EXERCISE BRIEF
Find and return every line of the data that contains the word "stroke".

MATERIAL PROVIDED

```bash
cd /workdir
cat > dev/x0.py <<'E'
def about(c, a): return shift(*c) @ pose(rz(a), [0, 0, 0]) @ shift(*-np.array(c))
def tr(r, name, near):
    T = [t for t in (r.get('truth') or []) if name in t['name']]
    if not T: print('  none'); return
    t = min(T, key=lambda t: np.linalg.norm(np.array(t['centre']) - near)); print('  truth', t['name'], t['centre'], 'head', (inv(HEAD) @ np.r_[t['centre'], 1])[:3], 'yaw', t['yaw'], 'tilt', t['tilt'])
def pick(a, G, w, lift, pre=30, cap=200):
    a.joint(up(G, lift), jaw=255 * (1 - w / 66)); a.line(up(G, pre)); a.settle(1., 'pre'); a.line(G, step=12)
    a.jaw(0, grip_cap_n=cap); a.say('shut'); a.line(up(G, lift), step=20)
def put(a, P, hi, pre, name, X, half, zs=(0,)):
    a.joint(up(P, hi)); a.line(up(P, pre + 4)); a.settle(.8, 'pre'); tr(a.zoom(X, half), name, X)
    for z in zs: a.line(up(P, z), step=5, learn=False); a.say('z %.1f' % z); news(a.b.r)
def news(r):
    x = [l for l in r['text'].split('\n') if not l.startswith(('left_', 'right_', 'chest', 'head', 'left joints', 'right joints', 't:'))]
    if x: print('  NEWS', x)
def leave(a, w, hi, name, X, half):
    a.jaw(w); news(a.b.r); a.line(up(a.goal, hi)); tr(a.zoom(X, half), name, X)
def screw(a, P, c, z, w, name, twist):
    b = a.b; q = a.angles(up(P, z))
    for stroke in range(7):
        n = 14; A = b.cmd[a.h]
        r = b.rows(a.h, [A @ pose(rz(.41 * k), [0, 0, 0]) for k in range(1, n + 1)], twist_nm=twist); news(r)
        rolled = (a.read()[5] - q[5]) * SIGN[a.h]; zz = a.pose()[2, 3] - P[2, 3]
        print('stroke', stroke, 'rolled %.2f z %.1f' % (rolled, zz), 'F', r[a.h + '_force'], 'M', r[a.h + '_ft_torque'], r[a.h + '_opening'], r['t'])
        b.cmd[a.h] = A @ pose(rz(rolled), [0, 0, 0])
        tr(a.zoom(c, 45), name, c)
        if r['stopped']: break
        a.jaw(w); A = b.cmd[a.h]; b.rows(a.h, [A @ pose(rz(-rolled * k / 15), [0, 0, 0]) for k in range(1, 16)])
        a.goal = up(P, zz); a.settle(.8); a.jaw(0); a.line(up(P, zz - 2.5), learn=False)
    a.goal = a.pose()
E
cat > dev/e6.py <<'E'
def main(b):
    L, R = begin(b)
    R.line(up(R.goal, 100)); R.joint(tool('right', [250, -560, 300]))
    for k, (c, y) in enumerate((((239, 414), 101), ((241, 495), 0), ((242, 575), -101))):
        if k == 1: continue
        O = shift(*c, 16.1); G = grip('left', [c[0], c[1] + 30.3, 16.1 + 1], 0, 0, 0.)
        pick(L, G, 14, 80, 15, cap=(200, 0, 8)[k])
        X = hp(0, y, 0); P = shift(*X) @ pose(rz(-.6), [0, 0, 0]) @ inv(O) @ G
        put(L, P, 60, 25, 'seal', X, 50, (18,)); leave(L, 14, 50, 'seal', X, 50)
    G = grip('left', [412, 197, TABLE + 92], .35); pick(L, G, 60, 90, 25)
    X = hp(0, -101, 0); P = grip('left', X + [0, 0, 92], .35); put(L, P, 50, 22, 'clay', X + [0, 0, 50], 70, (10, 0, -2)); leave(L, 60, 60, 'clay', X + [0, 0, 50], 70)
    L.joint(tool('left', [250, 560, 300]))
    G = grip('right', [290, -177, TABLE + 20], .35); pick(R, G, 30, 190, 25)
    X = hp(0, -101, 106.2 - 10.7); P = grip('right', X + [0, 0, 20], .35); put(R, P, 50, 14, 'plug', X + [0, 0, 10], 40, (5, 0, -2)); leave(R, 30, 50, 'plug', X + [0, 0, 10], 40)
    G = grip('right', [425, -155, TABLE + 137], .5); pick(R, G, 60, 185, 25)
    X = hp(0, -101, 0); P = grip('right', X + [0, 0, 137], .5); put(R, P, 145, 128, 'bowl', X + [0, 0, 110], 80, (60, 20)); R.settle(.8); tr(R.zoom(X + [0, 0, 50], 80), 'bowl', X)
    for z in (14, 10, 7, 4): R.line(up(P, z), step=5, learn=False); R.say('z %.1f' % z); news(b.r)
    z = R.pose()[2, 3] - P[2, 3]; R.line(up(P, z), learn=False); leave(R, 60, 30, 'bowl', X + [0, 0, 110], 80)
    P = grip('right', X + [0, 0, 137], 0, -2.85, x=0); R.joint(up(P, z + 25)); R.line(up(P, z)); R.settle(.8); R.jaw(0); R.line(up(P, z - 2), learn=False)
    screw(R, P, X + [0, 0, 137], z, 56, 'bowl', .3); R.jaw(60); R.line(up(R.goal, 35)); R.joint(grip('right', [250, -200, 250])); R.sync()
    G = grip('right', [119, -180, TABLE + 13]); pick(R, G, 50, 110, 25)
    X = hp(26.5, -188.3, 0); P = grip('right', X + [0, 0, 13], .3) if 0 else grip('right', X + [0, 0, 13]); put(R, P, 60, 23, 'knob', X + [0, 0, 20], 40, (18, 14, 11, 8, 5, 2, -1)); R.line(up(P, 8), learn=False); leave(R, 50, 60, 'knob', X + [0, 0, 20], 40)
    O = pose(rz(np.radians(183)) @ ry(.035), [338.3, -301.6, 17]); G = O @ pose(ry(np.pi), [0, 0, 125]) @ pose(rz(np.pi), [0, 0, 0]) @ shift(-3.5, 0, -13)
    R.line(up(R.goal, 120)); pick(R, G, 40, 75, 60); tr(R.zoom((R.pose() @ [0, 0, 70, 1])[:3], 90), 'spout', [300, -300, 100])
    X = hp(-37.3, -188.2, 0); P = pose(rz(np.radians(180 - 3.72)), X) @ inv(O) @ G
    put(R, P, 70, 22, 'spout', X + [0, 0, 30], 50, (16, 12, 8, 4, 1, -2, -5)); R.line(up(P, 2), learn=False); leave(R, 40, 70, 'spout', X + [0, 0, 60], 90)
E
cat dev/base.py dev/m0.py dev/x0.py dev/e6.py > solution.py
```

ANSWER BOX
    for stroke in range(7):
        print('stroke', stroke, 'rolled %.2f z %.1f' % (rolled, zz), 'F', r[a.h + '_force'], 'M', r[a.h + '_ft_torque'], r[a.h + '_opening'], r['t'])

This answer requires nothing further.